健康ライブラリー

健康ライブラリー 2021年9月26日

[この番組の画像一覧を見る]

●教えてドクター 
★9月のテーマ「AIと医療」

名古屋大学医学部附属病院 メディカルITセンター
大山慎太郎 先生

様々な患者さんの病状に応じて個別に医療を提供する、オーダーメイド的な医療を行う際にもAIを活用する流れがでてきています。抗がん剤の治療を行う時に医師は、がんの種類やがんの進行段階、また想定する治療に患者さんが耐えられるかどうか、といったことを総合的に判断しながら治療を決定します。これは一般的にはガイドラインと呼ばれる指針に従って行われていることが多いですが、必ずしも患者さんの個人差に寄り添ったものではありません。AIはその部分に大きな変革をもたらす可能性があります。オーダーメイド治療とは、例えば同じ種類のがんで同じ段階のがんの方に対しても、個々人の薬剤への反応性の違いや遺伝子の違いなどの情報を上手く反映して、治療選択をより精細に行い、より効果的な支援を行うことです。AIの活用のためにはたくさんの情報をあらかじめ集めて、その情報から結論を導き出す必要があります。そのため国内ではがんの患者さんの遺伝子の情報を集める取り組みが盛んにおこなわれています。2018年に国立がん研究センター内のがんゲノム情報管理センターでは遺伝子異常に由来するがんの情報を集めています。まアメリカの女優アンジェリーナジョリーさんは乳がんのリスクとなる遺伝子を有していると判断され、またその遺伝子があることで乳がんになるリスクが85%位あると診断されました。それがわかった時点で彼女は乳房を予防的に切除するという選択をし、この出来事でオーダーメイド医療は一躍脚光を浴びました。これまではがんについての遺伝子情報がなく、がんが発覚してから治療の判断を行っていましたが、今では患者さんがあらかじめ予防的に対処するという選択の余裕ができました。今後このような選択も可能となってきます。こういった判断にもAIが介入するのですが、特に発展途上国をはじめとした、医師や医療従事者が少ない国々ではAIの医療現場での普及が特に進んでいます。こういった状況の中、AIが非常に高い能力を示すこともあり、医療経済的にも効果的であるということがわかってきています。それを受けて日本の医療の状況も大きく変わってきています。皆さんが病院で受ける治療や病院で受けるサービスにAIが大きく介入していくのも近いのではないかと思います。
 
 
医療コラム 長期入院療養の高校生にオンライン授業参加の機会を!
論説室 後藤 克幸

長期入院療養する子どもたちのための学校教育は今、現状どうなっているのでしょうか?小中学校については義務教育ですので、病院内に院内学級が設置され、教師の訪問授業を受けることができる環境が整備されています。ところが高校は義務教育でないという理由で、高校生が病院で長期療養する場合、公的な支援の対象外となってしまうのです。そのため、休学や退学を迫られる厳しい現実に直面します。

こうした現状を改善するため、名古屋大学病院の小児科医やソーシャルワーカー、県内の主な病院の小児科医、さらに当事者の高校生と家族200人余りによって「病気療養中の高校生のオンラインによる授業参加を実現する会」という組織が作られ、入院中でもインターネット回線を活用したリモート授業の形で高等学校の授業に参加できる環境の整備を求める要望書を、8月11日、愛知県に提出しました。

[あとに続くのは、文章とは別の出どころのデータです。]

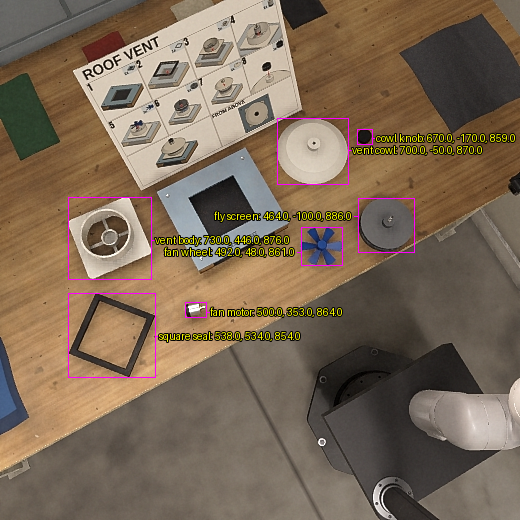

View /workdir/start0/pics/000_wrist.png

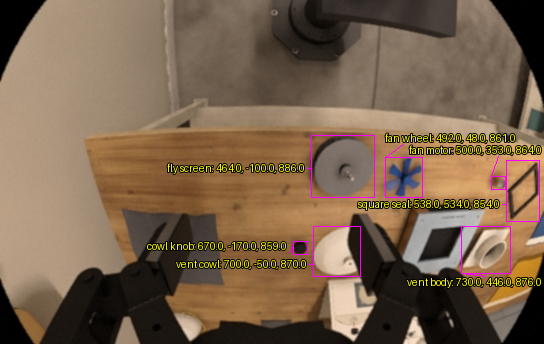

県立高校の場合は週に3回学校の訪問教育が提供されるのですが、1回の訪問時間は2時間で、1年間の単位を取得するには十分ではありません。要望書には「コロナ禍でリモート回線を利用した遠隔授業の可能性とその環境は整いつつある。高校が義務教育ではないとはいえ、現状では、ほとんどの子どもたちが高校へ進学している。高校生の長期入院療養者に対して、学校と病室をインターネットでつなぐオンライン授業に参加できる環境を整備することが求められている」という主張が記されています。

こうした環境を整えることは、長期療養中の高校生の学習意欲と闘病意欲の向上につながり、さらに、クラスメイトにとっても、多様な立場の仲間への配慮や支援について学ぶ貴重な機会にもなります。愛知県は、この要望を受けて、「来年度中の実現を目指し準備を進めたい」と、前向きな意向を示しています。要望の実現の可能性が高まっています。